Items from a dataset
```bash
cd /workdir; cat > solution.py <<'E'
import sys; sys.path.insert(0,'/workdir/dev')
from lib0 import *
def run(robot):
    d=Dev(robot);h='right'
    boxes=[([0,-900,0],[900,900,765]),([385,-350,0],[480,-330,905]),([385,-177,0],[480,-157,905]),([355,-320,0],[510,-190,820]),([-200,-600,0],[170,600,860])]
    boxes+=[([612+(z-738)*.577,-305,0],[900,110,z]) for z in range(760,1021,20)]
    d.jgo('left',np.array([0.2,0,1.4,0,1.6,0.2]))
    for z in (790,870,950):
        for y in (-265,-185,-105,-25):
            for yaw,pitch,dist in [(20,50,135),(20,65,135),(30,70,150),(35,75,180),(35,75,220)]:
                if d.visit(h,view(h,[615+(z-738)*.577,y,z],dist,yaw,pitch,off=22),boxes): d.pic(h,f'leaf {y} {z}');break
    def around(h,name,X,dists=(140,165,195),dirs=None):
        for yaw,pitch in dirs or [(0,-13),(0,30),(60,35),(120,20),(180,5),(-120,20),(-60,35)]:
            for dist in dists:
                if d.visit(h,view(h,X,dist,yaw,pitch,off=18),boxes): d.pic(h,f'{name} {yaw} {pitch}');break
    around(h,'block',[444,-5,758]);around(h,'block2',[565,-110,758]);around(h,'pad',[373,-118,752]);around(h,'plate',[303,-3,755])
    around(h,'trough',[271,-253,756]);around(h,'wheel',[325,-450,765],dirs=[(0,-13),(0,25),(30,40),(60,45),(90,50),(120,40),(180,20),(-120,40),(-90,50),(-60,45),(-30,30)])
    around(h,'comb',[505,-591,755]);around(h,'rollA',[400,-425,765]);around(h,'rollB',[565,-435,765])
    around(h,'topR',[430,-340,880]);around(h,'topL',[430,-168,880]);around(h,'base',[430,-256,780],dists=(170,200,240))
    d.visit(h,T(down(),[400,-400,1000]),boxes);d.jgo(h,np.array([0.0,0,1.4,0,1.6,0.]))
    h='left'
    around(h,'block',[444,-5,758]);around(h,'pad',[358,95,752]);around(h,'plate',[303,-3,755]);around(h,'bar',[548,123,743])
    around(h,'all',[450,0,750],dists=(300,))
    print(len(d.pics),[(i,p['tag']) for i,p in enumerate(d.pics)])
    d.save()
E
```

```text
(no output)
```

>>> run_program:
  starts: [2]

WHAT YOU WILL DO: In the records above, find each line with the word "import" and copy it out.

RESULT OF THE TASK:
import sys; sys.path.insert(0,'/workdir/dev')
from lib0 import *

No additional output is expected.